Eduardo Galeano disse que se entrarmos num estádio vazio, com alguma atenção, ouviremos vozes do passado. Que as partidas épicas entranham-se no cimento e ressoam ali por um período indeterminado. O choro dos brasileiros na final de 50, talvez o exemplo mais marcante para nós. E para ele, que é uruguaio. Refutar essa tese seria impossível para mim. Pois nunca entrei num estádio vazio. Digo, completamente vazio.

Há algum tempo meus pontos turísticos principais tem sido os estádios. Grandes ou pequenos. Em Natal, praticamente invadi um conjunto de prédios para ter visão do campo do Alecrim Futebol Clube. Disseram-me que Garrincha jogara no Alecrim. Logo, eu precisava aproximar-me ao máximo do campo que Garrincha pisou. Mas não ouvi vozes nem vi espectros de suas investidas na lateral do campo.

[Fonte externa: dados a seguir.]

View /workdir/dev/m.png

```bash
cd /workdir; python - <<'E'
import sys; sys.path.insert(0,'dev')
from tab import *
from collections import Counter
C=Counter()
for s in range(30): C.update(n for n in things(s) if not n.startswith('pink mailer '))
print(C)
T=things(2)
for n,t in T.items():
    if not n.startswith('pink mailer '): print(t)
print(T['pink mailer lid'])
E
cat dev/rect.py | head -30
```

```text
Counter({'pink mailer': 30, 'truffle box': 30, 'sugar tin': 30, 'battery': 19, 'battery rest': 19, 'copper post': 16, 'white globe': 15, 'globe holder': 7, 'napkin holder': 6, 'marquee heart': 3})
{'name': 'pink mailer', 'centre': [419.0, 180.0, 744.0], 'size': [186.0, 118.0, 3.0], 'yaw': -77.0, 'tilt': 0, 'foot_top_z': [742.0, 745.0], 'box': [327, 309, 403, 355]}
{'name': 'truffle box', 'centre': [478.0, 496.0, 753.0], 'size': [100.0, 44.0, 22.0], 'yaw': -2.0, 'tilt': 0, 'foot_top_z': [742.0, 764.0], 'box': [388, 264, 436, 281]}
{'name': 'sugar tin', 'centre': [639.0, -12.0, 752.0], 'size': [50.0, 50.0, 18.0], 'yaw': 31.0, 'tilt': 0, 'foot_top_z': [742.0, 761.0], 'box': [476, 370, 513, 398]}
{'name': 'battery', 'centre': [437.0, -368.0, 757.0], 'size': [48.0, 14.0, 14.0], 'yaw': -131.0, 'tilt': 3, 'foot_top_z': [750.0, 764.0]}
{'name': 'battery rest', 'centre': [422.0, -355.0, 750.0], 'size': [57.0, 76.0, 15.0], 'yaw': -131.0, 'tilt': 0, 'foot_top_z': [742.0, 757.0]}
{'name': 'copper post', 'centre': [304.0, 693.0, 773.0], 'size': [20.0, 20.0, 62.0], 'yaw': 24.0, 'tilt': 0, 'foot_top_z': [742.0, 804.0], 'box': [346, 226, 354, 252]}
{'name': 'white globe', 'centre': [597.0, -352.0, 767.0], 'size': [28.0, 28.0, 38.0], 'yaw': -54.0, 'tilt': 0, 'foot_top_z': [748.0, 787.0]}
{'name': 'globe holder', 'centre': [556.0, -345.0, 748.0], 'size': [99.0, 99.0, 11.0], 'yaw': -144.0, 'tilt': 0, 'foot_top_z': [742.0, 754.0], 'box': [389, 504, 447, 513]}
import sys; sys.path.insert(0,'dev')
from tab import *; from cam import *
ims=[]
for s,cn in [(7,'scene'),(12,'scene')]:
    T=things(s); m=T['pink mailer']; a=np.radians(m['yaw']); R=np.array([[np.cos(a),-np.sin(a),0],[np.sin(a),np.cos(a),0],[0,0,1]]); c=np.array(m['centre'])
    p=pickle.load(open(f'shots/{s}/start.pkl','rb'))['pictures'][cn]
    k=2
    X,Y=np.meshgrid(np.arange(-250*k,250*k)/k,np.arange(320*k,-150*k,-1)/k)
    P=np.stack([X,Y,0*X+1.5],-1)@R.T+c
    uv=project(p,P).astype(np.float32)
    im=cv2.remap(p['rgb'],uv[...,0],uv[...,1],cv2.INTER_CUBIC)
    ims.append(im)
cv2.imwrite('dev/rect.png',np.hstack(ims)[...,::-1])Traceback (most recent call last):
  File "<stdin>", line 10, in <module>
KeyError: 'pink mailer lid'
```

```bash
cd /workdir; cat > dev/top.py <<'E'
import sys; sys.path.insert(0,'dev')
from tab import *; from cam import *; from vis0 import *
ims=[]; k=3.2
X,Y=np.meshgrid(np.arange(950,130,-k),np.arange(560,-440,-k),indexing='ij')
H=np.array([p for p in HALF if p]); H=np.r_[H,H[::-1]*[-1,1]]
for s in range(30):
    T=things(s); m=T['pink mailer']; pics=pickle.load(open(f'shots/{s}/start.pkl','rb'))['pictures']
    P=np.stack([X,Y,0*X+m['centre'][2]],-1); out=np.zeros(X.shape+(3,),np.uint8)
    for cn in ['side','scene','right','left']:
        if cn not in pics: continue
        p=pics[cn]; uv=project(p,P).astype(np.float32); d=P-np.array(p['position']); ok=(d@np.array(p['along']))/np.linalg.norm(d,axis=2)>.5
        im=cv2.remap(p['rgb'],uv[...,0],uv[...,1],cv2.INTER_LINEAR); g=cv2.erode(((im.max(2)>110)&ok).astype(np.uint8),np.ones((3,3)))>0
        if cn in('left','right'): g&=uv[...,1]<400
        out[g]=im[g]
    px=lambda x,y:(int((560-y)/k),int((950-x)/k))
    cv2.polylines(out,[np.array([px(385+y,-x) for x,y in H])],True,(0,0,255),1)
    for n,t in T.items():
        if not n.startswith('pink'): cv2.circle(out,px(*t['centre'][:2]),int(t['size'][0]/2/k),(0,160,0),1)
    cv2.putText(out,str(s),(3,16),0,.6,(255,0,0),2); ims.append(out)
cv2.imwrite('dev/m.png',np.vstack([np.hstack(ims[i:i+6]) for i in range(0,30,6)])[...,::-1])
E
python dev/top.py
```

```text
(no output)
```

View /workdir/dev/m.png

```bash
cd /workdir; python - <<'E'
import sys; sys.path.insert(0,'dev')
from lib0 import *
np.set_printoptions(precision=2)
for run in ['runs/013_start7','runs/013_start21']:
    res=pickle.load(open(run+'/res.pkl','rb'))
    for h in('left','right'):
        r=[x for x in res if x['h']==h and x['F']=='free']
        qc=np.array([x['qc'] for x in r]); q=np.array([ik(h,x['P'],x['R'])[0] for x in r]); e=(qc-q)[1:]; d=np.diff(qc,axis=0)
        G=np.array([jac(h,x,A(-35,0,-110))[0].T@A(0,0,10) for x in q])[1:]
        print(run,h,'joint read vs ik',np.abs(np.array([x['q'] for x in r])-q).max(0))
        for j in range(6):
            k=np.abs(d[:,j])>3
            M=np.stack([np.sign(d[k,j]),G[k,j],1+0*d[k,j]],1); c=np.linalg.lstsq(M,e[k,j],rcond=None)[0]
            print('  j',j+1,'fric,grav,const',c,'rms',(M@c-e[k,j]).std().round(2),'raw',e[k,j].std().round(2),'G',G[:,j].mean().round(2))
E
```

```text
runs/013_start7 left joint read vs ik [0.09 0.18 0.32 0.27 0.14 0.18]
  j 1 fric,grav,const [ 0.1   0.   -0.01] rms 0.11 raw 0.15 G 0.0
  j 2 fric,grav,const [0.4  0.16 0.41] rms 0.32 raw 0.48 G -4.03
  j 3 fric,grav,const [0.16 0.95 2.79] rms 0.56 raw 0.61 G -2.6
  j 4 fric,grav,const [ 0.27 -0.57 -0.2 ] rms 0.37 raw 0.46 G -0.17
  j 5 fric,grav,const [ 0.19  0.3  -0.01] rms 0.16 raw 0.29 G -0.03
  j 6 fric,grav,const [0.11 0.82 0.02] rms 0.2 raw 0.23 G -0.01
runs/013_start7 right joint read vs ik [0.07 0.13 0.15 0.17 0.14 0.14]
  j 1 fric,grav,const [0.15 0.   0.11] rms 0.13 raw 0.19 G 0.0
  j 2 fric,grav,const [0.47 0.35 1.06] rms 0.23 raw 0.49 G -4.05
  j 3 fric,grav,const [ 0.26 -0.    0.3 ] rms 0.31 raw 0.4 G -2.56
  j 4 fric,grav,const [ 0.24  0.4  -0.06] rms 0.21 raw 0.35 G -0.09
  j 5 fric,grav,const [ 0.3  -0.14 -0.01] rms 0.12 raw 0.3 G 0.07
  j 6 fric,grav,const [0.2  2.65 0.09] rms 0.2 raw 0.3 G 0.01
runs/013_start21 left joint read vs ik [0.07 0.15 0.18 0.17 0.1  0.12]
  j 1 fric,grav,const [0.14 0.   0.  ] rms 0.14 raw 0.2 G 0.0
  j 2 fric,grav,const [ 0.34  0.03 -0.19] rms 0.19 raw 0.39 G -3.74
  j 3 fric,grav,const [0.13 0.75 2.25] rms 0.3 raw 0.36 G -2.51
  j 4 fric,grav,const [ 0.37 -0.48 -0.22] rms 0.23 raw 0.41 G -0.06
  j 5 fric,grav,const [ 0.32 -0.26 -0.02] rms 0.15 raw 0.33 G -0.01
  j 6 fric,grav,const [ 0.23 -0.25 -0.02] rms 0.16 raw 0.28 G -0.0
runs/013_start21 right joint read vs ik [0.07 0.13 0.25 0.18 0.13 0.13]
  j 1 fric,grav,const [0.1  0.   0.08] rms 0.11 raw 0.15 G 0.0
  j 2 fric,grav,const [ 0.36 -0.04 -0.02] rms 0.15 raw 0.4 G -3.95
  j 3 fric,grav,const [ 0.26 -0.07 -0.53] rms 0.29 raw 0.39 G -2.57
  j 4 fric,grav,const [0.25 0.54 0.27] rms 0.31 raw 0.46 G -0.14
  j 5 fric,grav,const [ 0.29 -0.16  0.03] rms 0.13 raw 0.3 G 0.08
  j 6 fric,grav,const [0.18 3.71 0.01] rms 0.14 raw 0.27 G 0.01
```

Em estádios maiores é comum se comercializar o “tour” pelo local. Visita-se vestiários, salas de imprensa, tunel de entrada, beira do campo e arquibancadas. Mas ali não há silêncio. O guia não para de falar. Por algum momento, geralmente nas arquibancadas, pode-se desvencilhar um pouco do grupo e ter uma experiência próxima da que Eduardo Galeano descreveu. Mas não escuto nada.

Aliás, estou bem convencido de que poucas coisas são mais patéticas que visitar um estádio vazio. Conheçamos seu passado ou não. No Chile, visitamos o Estádio Nacional. Eu sabia, mas não lembrava: o estádio foi usado como prisão e local de tortura na ditadura militar. A abordagem do vigia, permitindo uma caminhada nos arredores mas proibindo a entrada no estádio e “- Nada de fotos!”, não lembrou-me de seu passado aterrorizador. Talvez ali vozes emanassem do concreto cinza e envelhecido. Mas não havia silêncio para tanto.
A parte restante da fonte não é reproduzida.